There is another aspect which makes the case for the Amendment even stronger. In most important industries where apprenticeship still survives, part of the condition of apprenticeship is attendance at a part-time course of education. That applies particularly to the printing trade, and also to engineering. One of the industries that in recent years has made the most remarkable progress is the printing trade, where an elaborate system of apprenticeship is combined almost universally with compulsory attendance, usually a part-time course, at a printing school. The great printing schools of London have, in co-operation with the industry and with employers and employed, revolutionised the character and standard of the printing industry.

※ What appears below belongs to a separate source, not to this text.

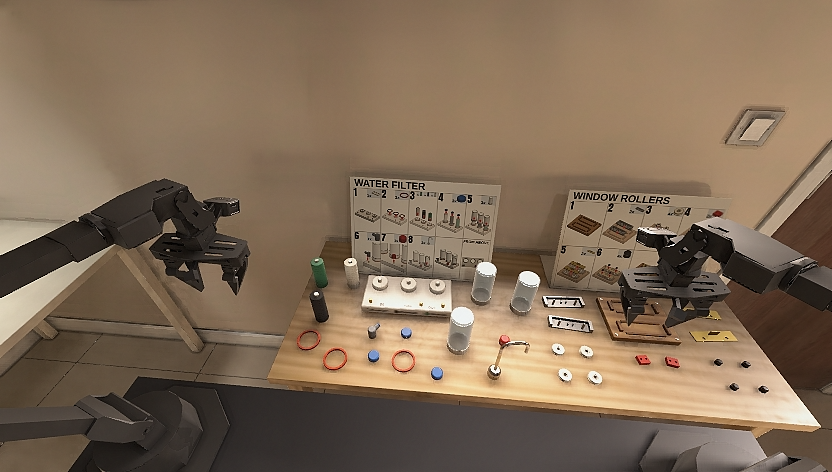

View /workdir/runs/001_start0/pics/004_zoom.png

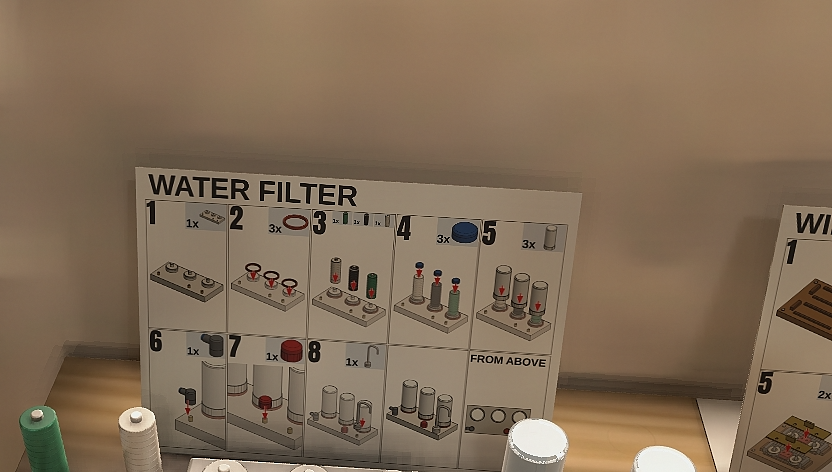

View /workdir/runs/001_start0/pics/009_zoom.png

No one is going to suggest that a small concession like this will make a vast difference, but it is the recognition by the State of the value of the sacrifice made by the parents on behalf of the child, by finding the money for apprenticeship and foregoing the money wages that would be forthcoming if the child went into other occupations, that would be appreciated. One of the real troubles of our industrial system, particularly in a place like London, is that the boy or girl likes to go into certain trades and immediately to earn good wages, but in two or three years time they are thrown on the scrap-heap, without any technical training and without any real, valuable industrial organisation behind them. There are tens of thousands of that class of labour in London and other great cities who in a few years time have to join the vast army of unskilled labour. Although this small Amendment would not revolutionise that state of affairs it would be a recognition by the Chancellor of the Exchequer and a gesture to encourage parents to go through the slow and expensive system of apprenticeship in the interests of their children and industry.

9.19 p.m.


A very sound principle is involved in the Amendment, and I need not take up much time in supporting it, because the case for its acceptance has been so well put by the Mover and Seonder of the Amendment and the hon. Baronet. There is no doubt that apprenticeship should be encouraged. We are in danger these days of losing our craftsmanship. Changes have taken place. We have more machinery, and science has advanced, but there is really more need for craftsmanship. I was very much impressed when I read a speech of my right hon. Friend the Chancellor of the Exchequer a few days ago in which he said that we were going to be short of craftsmen. I entirely agree with him. If he cannot accept this Amendment to-night I trust that he will bear it in mind for another Budget. I do not know how far the principle involved in the Amendment would upset the financial side of the Budget, but I agree that in these days when there is encouragement given to the youth of the country, we ought to accept principles such as are contained in the Amendment.

9.20 p.m.


I hope that the Chancellor of the Exchequer will not defer coming to a decision on this matter, but will agree to the Amendment in the present Budget. This question of giving encouragement to parents who are willing to apprentice their children is one of vital importance, and ought to be dealt with as soon as possible. It may be that the Chancellor of the Exchequer will say: "I do not know that this will be of any particular encouragement." He may say that there are comparatively few apprentices, but I believe that a gesture from the Chancellor of the Exchequer, a recognition by this House of the importance of craftsmen and apprenticeship, and the importance of doing something to prevent children from going into blind-alley occupations, would be received with almost universal satisfaction throughout the country.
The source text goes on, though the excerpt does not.